The track "Stone" was covered by the Law on their self-titled album, with Rea on guitar. In 2007 German guitarist Axel Rudi Pell made a metal cover of the same track for his album Diamonds Unlocked, his version featured Johnny Gioeli on vocals. In 2000, "Josephine" was sampled by Superfunk for their song "Lucky Star", with Ron Carroll, although the samples come from another (shorter) version of the song, rather than the original album version.

Irish folk singer Dolores Keane covered "One Golden Rule" on her 1989 album Lion in a Cage.

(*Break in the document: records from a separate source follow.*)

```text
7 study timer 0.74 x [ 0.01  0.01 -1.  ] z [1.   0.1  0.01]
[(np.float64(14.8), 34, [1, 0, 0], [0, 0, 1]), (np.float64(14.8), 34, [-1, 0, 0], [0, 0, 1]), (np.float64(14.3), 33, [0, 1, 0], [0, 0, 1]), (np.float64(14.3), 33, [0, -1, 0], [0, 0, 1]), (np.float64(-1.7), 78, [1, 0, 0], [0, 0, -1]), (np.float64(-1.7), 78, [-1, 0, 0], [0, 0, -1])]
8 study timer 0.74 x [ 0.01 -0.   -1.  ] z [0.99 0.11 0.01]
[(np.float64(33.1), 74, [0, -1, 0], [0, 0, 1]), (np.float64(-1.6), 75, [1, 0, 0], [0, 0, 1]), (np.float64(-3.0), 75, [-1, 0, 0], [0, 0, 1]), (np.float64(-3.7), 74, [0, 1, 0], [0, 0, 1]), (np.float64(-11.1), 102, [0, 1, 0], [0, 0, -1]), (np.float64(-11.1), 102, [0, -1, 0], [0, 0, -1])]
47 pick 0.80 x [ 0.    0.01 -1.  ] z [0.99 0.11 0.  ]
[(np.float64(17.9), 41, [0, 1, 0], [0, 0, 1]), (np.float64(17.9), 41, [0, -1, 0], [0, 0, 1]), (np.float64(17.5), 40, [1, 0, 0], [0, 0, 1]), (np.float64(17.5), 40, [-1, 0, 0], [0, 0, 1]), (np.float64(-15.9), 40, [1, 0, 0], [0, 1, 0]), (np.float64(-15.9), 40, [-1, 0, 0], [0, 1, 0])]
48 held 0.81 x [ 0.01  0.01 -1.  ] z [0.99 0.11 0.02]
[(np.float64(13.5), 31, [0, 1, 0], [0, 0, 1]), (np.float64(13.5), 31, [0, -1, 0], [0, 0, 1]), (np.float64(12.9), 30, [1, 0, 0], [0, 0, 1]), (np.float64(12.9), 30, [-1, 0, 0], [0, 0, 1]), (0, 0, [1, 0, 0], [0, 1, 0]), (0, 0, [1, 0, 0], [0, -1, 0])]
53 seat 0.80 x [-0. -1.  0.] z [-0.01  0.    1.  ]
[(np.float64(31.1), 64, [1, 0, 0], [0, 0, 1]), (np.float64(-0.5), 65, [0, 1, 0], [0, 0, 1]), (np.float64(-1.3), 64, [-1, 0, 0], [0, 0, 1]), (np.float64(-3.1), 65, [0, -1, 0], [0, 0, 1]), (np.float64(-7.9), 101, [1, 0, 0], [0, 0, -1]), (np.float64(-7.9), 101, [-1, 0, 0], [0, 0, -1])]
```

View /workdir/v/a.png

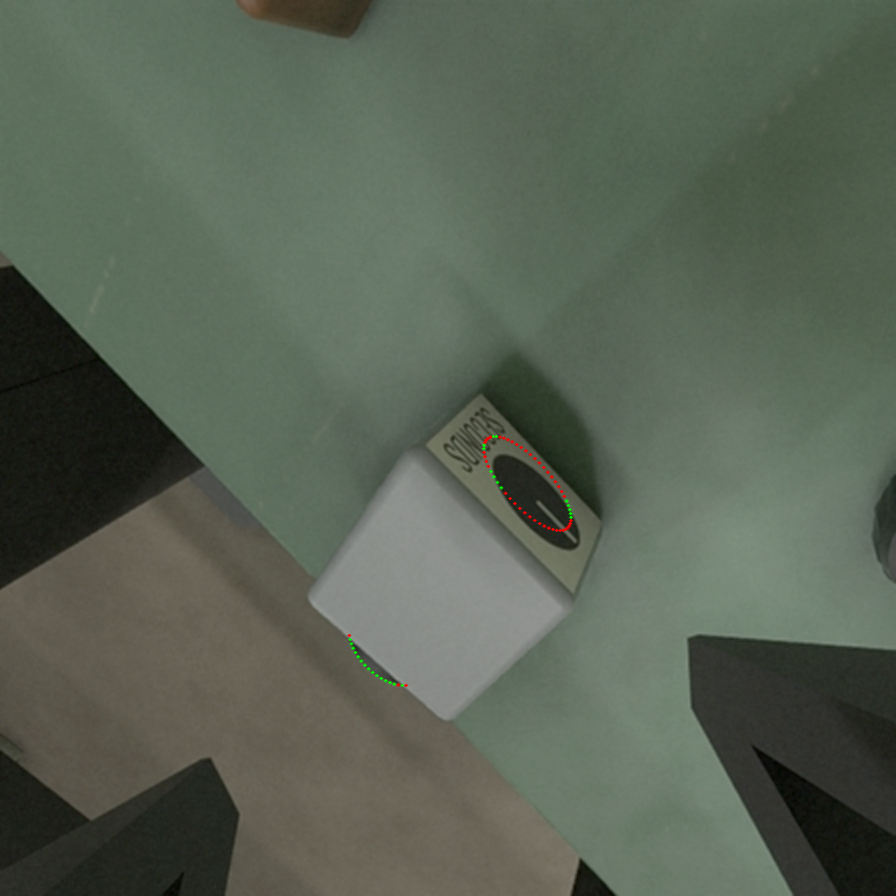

In 2024, demos from Swedish singer Frida's second English language solo album, Shine leaked on the internet, and one of these demos was "Love Turns to Lies".

==Track listing==
All songs by Chris Rea
1. "Steel River" – 6:15
2. "Stainsby Girls" – 3:51
3. "Chisel Hill" – 4:03
4. "Josephine" – 4:26 (3:56 in later pressings)
5. "One Golden Rule" – 4:29
6. "All Summer Long" – 4:09
7. "Stone" – 4:23
8. "Shamrock Diaries" – 4:55
9. "Love Turns to Lies" – 4:11
10. "Hired Gun" – 8:03

==Singles==
1. "Stainsby Girls" b/w "And When She Smiles", "Sunrise", "Dancing Shoes", "September Blue"
2. "Josephine" b/w "Josephine (Remix)", "Everytime It Rains"

== Personnel ==
=== Musicians ===
- Chris Rea – vocals, organ, synthesizers, guitars, slide guitar
- Kevin Leach – keyboards, grand piano, Rhodes
- Max Middleton – keyboards, grand piano, Rhodes
- Robert Ahwai – additional rhythm guitars
- Simon Nicol – additional rhythm guitars
- Eoghan O'Neill – bass
- Dave Mattacks – drums
- Adrian Rea – drums
- Martin Ditcham – percussion
- Mel Collins – saxophone
- Annie Whitehead – trombone
- The Sultanas (Ian Barnett, Donnie Hilstad, Jesse Lortz and Kimberly Morrison) – backing vocals

=== Production ===
- Chris Rea – producer
- David Richards – producer, engineer
- Barry Hammond – engineer
- Bil Smith – cover artwork
- Derek Ridgers – photography

==Charts==

1985 chart performance for Shamrock Diaries
| Chart (1985) | Peak position |
|---|---|
| Australian Albums (Kent Music Report) | 41 |
| Dutch Albums (Album Top 100) | 3 |
| German Albums (Offizielle Top 100) | 12 |
| Swedish Albums (Sverigetopplistan) | 19 |
| Swiss Albums (Schweizer Hitparade) | 18 |
| UK Albums (OCC) | 15 |

2025 chart performance for Shamrock Diaries
| Chart (2025) | Peak position |
|---|---|
| Hungarian Physical Albums (MAHASZ) | 14 |

==Certifications==

Certifications for Shamrock Diaries
| Region | Certification | Certified units/sales |
| Germany (BVMI) | Gold | 250,000^{^} |
| United Kingdom (BPI) | Silver | 60,000^{^} |
^{^} Shipments figures based on certification alone.